0312 911 83 10
·
av.fatiharas@gmail.com
·
Pzt-Cuma 09:00-18:00
DANIŞMANLIK

VUK Madde 21 – Tebliğ

vergi hukuku avukatı

Vergi Usul Kanunu (VUK Madde 21) – Tebliğ

Tebliğ, vergilendirmeyi ilgilendiren ve hüküm ifade eden hususların yetkili makamlar tarafından mükellefe veya ceza sorumlusuna yazı ile bildirilmesidir.

VUK

VUK Madde 21 – Tebliğ ile İlgili Danıştay Kararları:

Karar 1: 

DANIŞTAY

  1. Daire

Esas Yıl/No: 2020/1810

Karar Yıl/No: 2020/3930

Karar tarihi: 19.10.2020

ÖZEL USULSÜZLÜK CEZASININ KALDIRILMASI İSTEMİ – VERGİ İNCELEME RAPORUNUN İHBARNAME İLE BİRLİKTE TEBLİĞ EDİLMEMESİ – DAVA AÇILMASI İÇİN ÖNGÖRÜLEN SÜRENİN İŞLEMESİNİ BAŞLATMAYAN BİR NEDEN OLUŞTURMASI – KARARIN BOZULMASI

ÖZET: Vergi inceleme raporunun ihbarname ile birlikte tebliğ edilmemesi, ihbarnamenin tebliğ tarihine göre süresinde açılan bir davada vergilendirmeyi hükümsüz kılacak bir hukuka aykırılık oluşturmayacağı gibi, ihbarnamenin değil tebliğinin tam yapılmadığının kabulünü gerektireceğinden, ancak dava açılması için öngörülen sürenin işlemesini başlatmayan bir neden oluşturabilir. Davacı tarafından, dava konusu vergi ve cezalara ait ihbarnamelere yönelik olarak ..tarihinde gerçekleştirilen tebligata ilişkin tebliğ zarfında belirtilen vergi inceleme raporunun zarfın içerisinde bulunmadığının iddia edilmesi üzerine davalı idarece .. tarihinde yeniden tebligat yapıldığı dikkate alındığında, tebliğ işleminin .. tarihinde tam olarak yerine getirildiğinin kabulü gerektiği dolayısıyla .. tarihinde açılan davanın süresinde olduğu sonucuna varıldığından aksi yönde gerekçeyle verilen Vergi Dava Dairesi kararının bozulması gerekmiştir.

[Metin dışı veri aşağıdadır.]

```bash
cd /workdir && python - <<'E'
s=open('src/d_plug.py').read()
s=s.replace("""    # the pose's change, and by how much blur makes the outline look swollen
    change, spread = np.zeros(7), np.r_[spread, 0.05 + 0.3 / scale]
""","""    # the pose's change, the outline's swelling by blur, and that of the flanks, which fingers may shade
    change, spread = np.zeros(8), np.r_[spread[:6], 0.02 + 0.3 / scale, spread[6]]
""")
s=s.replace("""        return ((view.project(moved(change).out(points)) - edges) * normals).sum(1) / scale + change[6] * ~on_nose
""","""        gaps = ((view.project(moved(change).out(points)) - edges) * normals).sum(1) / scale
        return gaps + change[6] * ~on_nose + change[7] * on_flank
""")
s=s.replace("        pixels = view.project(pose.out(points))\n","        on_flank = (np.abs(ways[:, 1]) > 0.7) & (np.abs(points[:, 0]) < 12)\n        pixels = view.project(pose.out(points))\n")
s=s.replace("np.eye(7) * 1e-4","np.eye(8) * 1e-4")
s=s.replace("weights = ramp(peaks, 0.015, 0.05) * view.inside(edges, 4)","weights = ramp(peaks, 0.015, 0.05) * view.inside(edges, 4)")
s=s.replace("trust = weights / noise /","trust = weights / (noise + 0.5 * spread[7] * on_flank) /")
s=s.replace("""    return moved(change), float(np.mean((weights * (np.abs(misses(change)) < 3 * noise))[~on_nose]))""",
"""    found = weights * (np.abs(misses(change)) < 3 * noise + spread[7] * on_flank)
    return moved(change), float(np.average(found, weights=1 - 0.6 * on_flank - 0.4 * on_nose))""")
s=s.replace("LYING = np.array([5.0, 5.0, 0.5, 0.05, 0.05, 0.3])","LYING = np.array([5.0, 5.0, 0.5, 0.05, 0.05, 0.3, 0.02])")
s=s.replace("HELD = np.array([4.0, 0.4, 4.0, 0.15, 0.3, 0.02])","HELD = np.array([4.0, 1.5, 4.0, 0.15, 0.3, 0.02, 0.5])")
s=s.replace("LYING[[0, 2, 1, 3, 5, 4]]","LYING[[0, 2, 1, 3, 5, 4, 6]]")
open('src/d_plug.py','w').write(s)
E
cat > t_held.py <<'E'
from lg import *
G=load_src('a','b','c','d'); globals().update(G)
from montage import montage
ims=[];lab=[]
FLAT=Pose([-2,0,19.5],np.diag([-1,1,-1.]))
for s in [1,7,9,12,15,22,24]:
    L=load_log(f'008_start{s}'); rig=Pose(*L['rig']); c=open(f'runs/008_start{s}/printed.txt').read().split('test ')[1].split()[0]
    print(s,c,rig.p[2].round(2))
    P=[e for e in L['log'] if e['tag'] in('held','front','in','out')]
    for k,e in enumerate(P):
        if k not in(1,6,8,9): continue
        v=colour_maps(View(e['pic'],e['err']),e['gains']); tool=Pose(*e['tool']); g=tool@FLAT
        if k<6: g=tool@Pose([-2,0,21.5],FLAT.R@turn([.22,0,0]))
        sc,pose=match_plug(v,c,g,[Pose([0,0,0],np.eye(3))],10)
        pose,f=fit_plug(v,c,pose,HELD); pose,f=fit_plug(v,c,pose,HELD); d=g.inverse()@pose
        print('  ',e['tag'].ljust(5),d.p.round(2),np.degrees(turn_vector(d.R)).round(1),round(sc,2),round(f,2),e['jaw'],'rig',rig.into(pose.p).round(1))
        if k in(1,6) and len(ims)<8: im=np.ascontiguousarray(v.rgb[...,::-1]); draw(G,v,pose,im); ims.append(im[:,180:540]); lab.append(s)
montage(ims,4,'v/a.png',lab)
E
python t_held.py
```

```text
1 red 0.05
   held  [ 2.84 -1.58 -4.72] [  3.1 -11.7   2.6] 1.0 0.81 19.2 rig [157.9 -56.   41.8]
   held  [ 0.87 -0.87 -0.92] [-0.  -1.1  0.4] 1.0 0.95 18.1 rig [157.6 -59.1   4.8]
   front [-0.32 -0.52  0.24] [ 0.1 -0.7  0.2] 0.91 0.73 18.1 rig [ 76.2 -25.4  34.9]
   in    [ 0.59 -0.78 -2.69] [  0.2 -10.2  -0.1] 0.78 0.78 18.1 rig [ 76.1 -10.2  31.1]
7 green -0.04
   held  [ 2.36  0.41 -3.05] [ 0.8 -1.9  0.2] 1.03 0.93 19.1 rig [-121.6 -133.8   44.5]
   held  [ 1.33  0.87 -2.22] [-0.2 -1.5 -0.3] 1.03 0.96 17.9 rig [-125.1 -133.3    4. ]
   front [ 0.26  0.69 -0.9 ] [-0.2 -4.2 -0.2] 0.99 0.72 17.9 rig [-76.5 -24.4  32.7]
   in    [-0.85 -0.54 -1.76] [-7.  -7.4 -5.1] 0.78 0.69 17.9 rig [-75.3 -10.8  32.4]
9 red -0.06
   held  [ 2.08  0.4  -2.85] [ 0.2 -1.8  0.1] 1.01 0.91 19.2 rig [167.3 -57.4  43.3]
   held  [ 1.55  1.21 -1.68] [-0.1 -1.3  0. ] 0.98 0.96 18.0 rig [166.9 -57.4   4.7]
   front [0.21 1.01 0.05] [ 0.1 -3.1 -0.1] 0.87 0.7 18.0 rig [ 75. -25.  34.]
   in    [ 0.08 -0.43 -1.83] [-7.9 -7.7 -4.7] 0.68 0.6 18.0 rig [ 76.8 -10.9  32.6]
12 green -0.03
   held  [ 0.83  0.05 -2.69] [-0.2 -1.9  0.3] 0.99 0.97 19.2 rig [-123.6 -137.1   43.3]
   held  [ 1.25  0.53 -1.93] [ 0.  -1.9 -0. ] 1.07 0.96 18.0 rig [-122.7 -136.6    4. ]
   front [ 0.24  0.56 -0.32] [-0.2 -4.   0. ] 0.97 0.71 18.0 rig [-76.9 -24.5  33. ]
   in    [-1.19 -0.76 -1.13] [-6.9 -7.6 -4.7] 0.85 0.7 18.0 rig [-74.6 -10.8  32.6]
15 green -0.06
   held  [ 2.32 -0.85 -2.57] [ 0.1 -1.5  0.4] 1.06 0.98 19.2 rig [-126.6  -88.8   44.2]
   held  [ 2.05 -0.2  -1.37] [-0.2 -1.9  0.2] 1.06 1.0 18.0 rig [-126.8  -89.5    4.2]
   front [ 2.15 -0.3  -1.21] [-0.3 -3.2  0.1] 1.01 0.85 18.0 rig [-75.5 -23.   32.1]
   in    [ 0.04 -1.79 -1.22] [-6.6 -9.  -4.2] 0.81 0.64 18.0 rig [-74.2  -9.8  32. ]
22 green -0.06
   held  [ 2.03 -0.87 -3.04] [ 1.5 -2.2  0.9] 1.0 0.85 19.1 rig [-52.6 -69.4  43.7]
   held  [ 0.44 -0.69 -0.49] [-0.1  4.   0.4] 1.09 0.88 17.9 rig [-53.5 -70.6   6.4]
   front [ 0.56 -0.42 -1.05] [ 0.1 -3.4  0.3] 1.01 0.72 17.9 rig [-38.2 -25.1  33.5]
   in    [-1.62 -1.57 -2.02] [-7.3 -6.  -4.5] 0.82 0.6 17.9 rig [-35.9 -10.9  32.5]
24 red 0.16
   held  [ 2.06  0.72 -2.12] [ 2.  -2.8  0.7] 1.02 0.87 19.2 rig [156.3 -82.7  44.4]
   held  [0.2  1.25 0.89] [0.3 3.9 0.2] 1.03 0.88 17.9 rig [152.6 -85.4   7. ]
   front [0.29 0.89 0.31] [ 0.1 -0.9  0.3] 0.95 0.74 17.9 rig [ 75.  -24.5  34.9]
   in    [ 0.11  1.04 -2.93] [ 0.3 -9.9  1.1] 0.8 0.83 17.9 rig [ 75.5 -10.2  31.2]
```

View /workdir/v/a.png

(213 S. K. m. 20, 21, 34, 35, 108, 353) (2577 S. K. m. 7)

İSTEMİN KONUSU: Kocaeli 2. Vergi Mahkemesinin 12/09/2019 tarih ve E:2018/1234, K:2019/881 sayılı kararına yöneltilen istinaf başvurusuna ilişkin İstanbul Bölge İdare Mahkemesi 1. Vergi Dava Dairesinin 03/02/2020 tarih ve E:2020/127, K:2020/101 sayılı kararının temyizen incelenerek bozulması istenilmektedir.

YARGILAMA SÜRECİ:

Dava konusu istem: Davacı adına, alımlarının bir kısmını sahte faturalarla belgelendirmesi nedeniyle sözü edilen faturalara konu indirimlerin reddi suretiyle yeniden oluşturulan beyan tablosu uyarınca 2016 yılının Ocak, Mart ve Nisan dönemleri için re’sen salınan bir kat vergi ziyaı cezalı katma değer vergisi ile 213 sayılı Vergi Usul Kanunu’nun 353. maddesinin 1. bendi gereğince kesilen özel usulsüzlük cezasının kaldırılması istemine ilişkindir.

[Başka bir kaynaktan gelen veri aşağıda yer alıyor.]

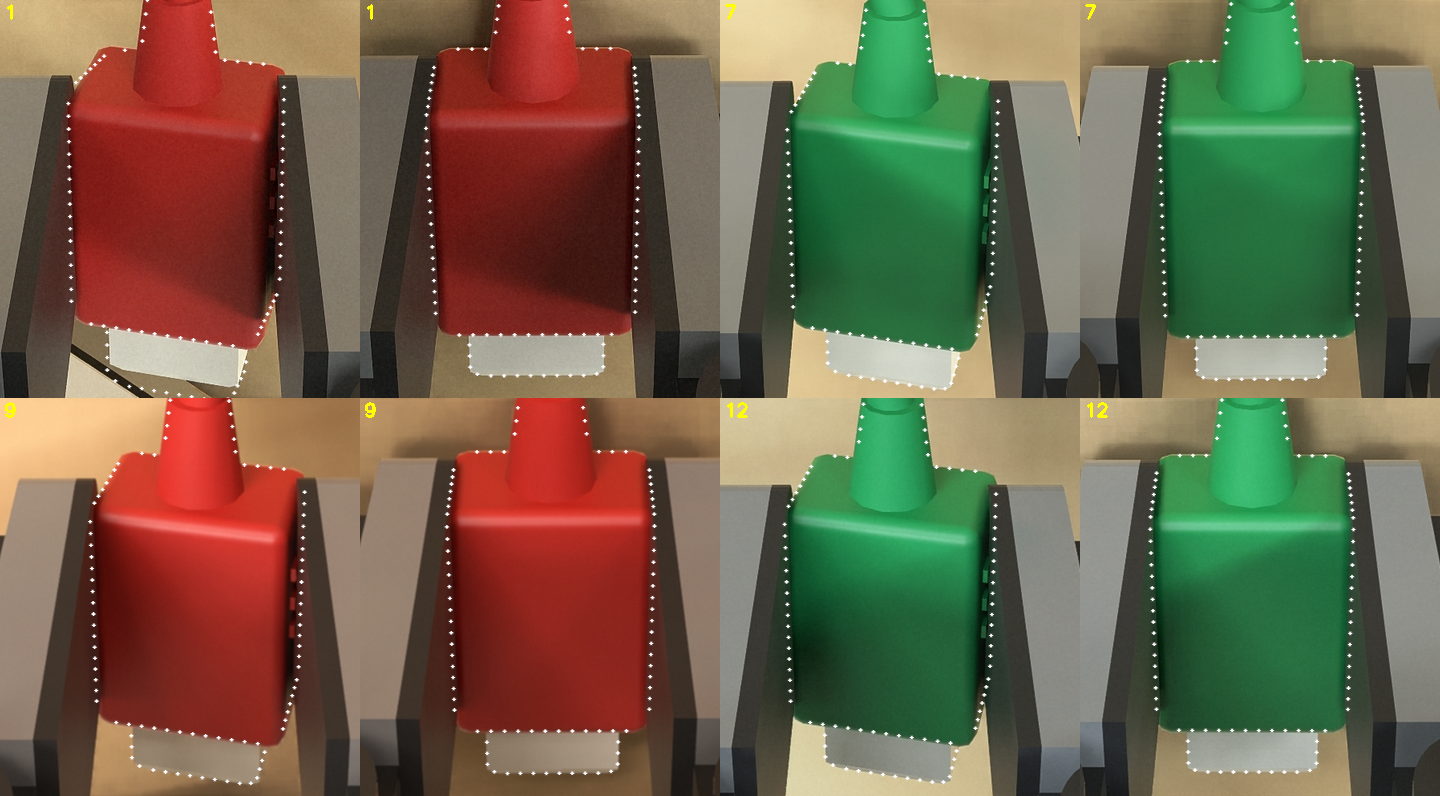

İlk Derece Mahkemesi kararının özeti: Dava konusu vergi ve cezalara ait ihbarnamelerin davacıya 19/09/2018 tarihinde tebliğ edildiği, ardından 22/10/2018 tarihinde bir kez daha davacıya tebliğ edildiği, görülmekte olan davanın ise 16/11/2018 tarihinde açıldığı, savunmaya cevap dilekçesinde, 19/09/2018 tarihinde yapılan tebligata yönelik tebliğ zarfında yazılı vergi inceleme raporunun zarfın içerisinde bulunmadığı, idare ile yapılan görüşme neticesinde eksikliğin tamamlanarak 22/10/2018 tarihinde yeniden tebliğ edildiğinin belirtildiği, dolayısıyla davalı idarenin, davacının bu yöndeki beyanını doğrular mahiyette, ikinci kez tebligat yapılması yolunda tasarrufta bulunması nedeniyle ikinci tebliğ tarihi olan 22/10/2018 tarihinin eksiksiz tebliğ olduğu kabul edilerek işin esasına geçilmek suretiyle yapılan tarhiyatta ve kesilen özel usulsüzlük cezasında hukuka uygunluk bulunmadığı gerekçesiyle dava konusu vergi ve cezalar kaldırılmıştır.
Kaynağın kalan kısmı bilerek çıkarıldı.